2D Data Structure

Question

I've given this a lot of thought but haven't really been able to come up with something.

Suppose I want a m X n collection of elements sortable by any column and any row in under O(m*n), and also the ability to insert or delete a row in O(m+n) or less... is it possible?

What I've come up with is a linked-grid, where the nodes are inserted into a vector so I have indices for them, and indexed the first row and column to remove the necessity to traverse the list in any one direction. with my method I've achieved the above complexity, but I was just wondering if it is possible to reduce that further by a non-constant factor.

Example for sortability:

1 100 25 34
2 20  15 16
3 165 1  27

Sorted by 3rd row:

25 1 34 100
15 2 16 20
 1 3 27 165

Sorting THAT by 1st column:

 1 3 27 165
15 2 16 20
25 1 34 100

Answer 1

You can use a hash table and insert (i,j) -> node where (i,j) is a 2-tuple containing 2 integers. You can write your own custom class which defines Equals method and a GetHash() method for that ... or Python gives it to you free of charge.

Now ... what exactly do you mean - sortable by a row or a column? Give an example with values please!

Answer 2

Perhaps by creating a small database for it?

Databases sorting algorithms probably are better than reinventing the wheel. MySql would do. In order to gain performance, table can be created in memory. Then you can index on columns as a usual table, and let the database engine do the dirty job (ordering and such). And then you just harvest the results.

Answer 3

I would create two index arrays, one for the columns, and one for the rows. So for your data

1 100 25 34
2 20  15 16
3 165 1  27   

You create two arrays:

• cols = [0, 1, 2, 3]
• rows = [0, 1, 2]

Then when you want to sort the matrix by the 3rd row, you keep the original matrix intact, but just change the indices array accordingly:

• cols = [2, 0, 3, 1]
• rows = [0, 1, 2]

The trick now is to access your matrix with one indirection. So instead of accessing it with m[x][y] you access it by m[cols[x]][rows[y]]. You also have to use m[cols[x]][rows[y]] when you perform the reordering of the rows/cols array.

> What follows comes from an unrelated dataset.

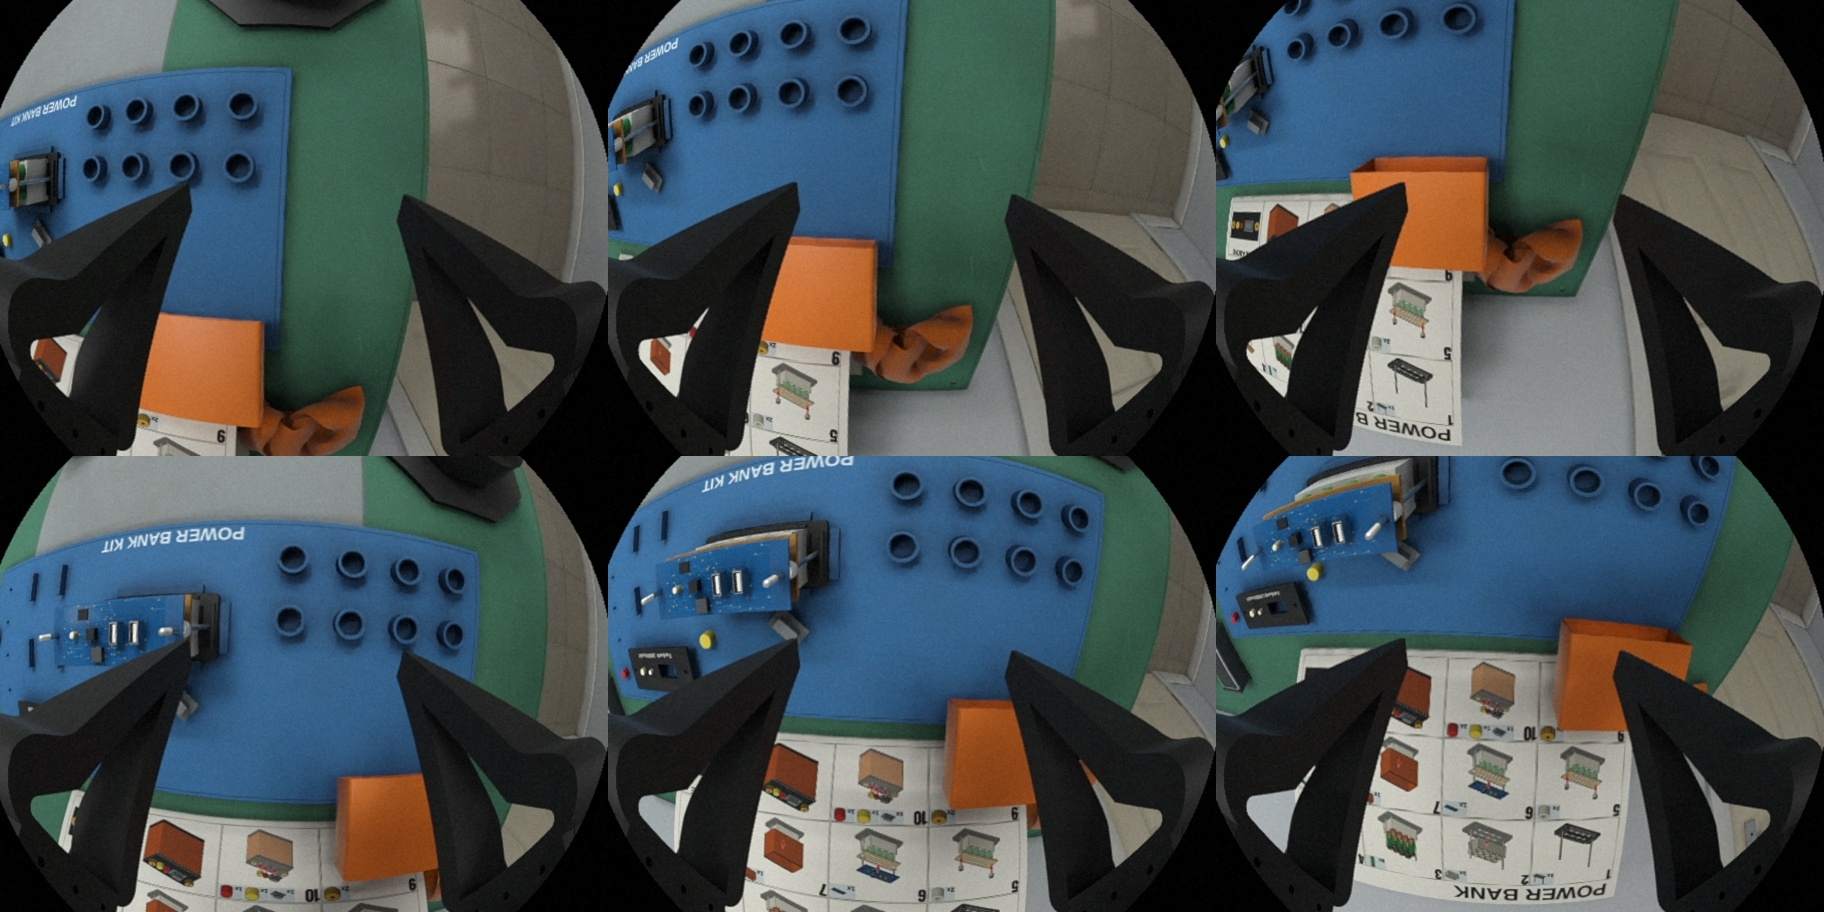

This way sorting is O(n*log(n)), and access is O(1).

For the data structure, I would use an array with links to another array:

+-+
|0| -> [0 1 2 3 4]
|1| -> [0 1 2 3 4]
|2| -> [0 1 2 3 4]
+-+

To insert a row, just insert it at the last position and update the the rows index array accordingly, with the correct position. E.g. when rows was [0, 1, 2] and you want to insert it at the front, rows will become [3, 0, 1, 2]. This way insertion of a row is O(n).

To insert a column, you also add it as the last element, and update cols accordingly. Inserting a column is O(m), row is O(n).

Deletion is also O(n) or O(m), here you just replace the column/row you want to delete with the last one, and then remove the index from the index array.

Answer 4

If I were handed this problem, I'd create row and column remapping vectors. E.G. to sort rows, I'd determine row order as normal, but instead of copying rows, I'd just change the row remapping vector.

It would look something like this:

// These need to be set up elsewhere.
size_t nRows, nCols;
std::vector<T> data;

// Remapping vectors.  Initially a straight-through mapping.
std::vector<size_t> rowMapping(nRows), colMapping(nCols);
for(size_t y = 0; y < nRows; ++y)
    rowMapping[y] = y;
for(size_t x = 0; x < nCols; ++x)
    colMapping[x] = x;

// Then you read data(row, col) with
T value = data[rowMapping[row] * nCols + colMapping[col]];

P.S. a small optimization would be to store pointers in rowMapping instead of indices. This would let you do T value = rowMapping[row][colMapping[col]];, however, you would have to recalculate the pointers every time that the dimensions of data changes, which could be error-prone.

Answer 5

Just to add to martinus and Mike's answers: what you need is, in essence, pivoting, which is what they suggest and a very well known technique used in pretty much any numeric algorithm involving matrices. For example, you can run a quick search for "LU decomposition with partial pivoting" and "LU decomposition with full pivoting". The additional vectors that store the permutations are called the "pivots".